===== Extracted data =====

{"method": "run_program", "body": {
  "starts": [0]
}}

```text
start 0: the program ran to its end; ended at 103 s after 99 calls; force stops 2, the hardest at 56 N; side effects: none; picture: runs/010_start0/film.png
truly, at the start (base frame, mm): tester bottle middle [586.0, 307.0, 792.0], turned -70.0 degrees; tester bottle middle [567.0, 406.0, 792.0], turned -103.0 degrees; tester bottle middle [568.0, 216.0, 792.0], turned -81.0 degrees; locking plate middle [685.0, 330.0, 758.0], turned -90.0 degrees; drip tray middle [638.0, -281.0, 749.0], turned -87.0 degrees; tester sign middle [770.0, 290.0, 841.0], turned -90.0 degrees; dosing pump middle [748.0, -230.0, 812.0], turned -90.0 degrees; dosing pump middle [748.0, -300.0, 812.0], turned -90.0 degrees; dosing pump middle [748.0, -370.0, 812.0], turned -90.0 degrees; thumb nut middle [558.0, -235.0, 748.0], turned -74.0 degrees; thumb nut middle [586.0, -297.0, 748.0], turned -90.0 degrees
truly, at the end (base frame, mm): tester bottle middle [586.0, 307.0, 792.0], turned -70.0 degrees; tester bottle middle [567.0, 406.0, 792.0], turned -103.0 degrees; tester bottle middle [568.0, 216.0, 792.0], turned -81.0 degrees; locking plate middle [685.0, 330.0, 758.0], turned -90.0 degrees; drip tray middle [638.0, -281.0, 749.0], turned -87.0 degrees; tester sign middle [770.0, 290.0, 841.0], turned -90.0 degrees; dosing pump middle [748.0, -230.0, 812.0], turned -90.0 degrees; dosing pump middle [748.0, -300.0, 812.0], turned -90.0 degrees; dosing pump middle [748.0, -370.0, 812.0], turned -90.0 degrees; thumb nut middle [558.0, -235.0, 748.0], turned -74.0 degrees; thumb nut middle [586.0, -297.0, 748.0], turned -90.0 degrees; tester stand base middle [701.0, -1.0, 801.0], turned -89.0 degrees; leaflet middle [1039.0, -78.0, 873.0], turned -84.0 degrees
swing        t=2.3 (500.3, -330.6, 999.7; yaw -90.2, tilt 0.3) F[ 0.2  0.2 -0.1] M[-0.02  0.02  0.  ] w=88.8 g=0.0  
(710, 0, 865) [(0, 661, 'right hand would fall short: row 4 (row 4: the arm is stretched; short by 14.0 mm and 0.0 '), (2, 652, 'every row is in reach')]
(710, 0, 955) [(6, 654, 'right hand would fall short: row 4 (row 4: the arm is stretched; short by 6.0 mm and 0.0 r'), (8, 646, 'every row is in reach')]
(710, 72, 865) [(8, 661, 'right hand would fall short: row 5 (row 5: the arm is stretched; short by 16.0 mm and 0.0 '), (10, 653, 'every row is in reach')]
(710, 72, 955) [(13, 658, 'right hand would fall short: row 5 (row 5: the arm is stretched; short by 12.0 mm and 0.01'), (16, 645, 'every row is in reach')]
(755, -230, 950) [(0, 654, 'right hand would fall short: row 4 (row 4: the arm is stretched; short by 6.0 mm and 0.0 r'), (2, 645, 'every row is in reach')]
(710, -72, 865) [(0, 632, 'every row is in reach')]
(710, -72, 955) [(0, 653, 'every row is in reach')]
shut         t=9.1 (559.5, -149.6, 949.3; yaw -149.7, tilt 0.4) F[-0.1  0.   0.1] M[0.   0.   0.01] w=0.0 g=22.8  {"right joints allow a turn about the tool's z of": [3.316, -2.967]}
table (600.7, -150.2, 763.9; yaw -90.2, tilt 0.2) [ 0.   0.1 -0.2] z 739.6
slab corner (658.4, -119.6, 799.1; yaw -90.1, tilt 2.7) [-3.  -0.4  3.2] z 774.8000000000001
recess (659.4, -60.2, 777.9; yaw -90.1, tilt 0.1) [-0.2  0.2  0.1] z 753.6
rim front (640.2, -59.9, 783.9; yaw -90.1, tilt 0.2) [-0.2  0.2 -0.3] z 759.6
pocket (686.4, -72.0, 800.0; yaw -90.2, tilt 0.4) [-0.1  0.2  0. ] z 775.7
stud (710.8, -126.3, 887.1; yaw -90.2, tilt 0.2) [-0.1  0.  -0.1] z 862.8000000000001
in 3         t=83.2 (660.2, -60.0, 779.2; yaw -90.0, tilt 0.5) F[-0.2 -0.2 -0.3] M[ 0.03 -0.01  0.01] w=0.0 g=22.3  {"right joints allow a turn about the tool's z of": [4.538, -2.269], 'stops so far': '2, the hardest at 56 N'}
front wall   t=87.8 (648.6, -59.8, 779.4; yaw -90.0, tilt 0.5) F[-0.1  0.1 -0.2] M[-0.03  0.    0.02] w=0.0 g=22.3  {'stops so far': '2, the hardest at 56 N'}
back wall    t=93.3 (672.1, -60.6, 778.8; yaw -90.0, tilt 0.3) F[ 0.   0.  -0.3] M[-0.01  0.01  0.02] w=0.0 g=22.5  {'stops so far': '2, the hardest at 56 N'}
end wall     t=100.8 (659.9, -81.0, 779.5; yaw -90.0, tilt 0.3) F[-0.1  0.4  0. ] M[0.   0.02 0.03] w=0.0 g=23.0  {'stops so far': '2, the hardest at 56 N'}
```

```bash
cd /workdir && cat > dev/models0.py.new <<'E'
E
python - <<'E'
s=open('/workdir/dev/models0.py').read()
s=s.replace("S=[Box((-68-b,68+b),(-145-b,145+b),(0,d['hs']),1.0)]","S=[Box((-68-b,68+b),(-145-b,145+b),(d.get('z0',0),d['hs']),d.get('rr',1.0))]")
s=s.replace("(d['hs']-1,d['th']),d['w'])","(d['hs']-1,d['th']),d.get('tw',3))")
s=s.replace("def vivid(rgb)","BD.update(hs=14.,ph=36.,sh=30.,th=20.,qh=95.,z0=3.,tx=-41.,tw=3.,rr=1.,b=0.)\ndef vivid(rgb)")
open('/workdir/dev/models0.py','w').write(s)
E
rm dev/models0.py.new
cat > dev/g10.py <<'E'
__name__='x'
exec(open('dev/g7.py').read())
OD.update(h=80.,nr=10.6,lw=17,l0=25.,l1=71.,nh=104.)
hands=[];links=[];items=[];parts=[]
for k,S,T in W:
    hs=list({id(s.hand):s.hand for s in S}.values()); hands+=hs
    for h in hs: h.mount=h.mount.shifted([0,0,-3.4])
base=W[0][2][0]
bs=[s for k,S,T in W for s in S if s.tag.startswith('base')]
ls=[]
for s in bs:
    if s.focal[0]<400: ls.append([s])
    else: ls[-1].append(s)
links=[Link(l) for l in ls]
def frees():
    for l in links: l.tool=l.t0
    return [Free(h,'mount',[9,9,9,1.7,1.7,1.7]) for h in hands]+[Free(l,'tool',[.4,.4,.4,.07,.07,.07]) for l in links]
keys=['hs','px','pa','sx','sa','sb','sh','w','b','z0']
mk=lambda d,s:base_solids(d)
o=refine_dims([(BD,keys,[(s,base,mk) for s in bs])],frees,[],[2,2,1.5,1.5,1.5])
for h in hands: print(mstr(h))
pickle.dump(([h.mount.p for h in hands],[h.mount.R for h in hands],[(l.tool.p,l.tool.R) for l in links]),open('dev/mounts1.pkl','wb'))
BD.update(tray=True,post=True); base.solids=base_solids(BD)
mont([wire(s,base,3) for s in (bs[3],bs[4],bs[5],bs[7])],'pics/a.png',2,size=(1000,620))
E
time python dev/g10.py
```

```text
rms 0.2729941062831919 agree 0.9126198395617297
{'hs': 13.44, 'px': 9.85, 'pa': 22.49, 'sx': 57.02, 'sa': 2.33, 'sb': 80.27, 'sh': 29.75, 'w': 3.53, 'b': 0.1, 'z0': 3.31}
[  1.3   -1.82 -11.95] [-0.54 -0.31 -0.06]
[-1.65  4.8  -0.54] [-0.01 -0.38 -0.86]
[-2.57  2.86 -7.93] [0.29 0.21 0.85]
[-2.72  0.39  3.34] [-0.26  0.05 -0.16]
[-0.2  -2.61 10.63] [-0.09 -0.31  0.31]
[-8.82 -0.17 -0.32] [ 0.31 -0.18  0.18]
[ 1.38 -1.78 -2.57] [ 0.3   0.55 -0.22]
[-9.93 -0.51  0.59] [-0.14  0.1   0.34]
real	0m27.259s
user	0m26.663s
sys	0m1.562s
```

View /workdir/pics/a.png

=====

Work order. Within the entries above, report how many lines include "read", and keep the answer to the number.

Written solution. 2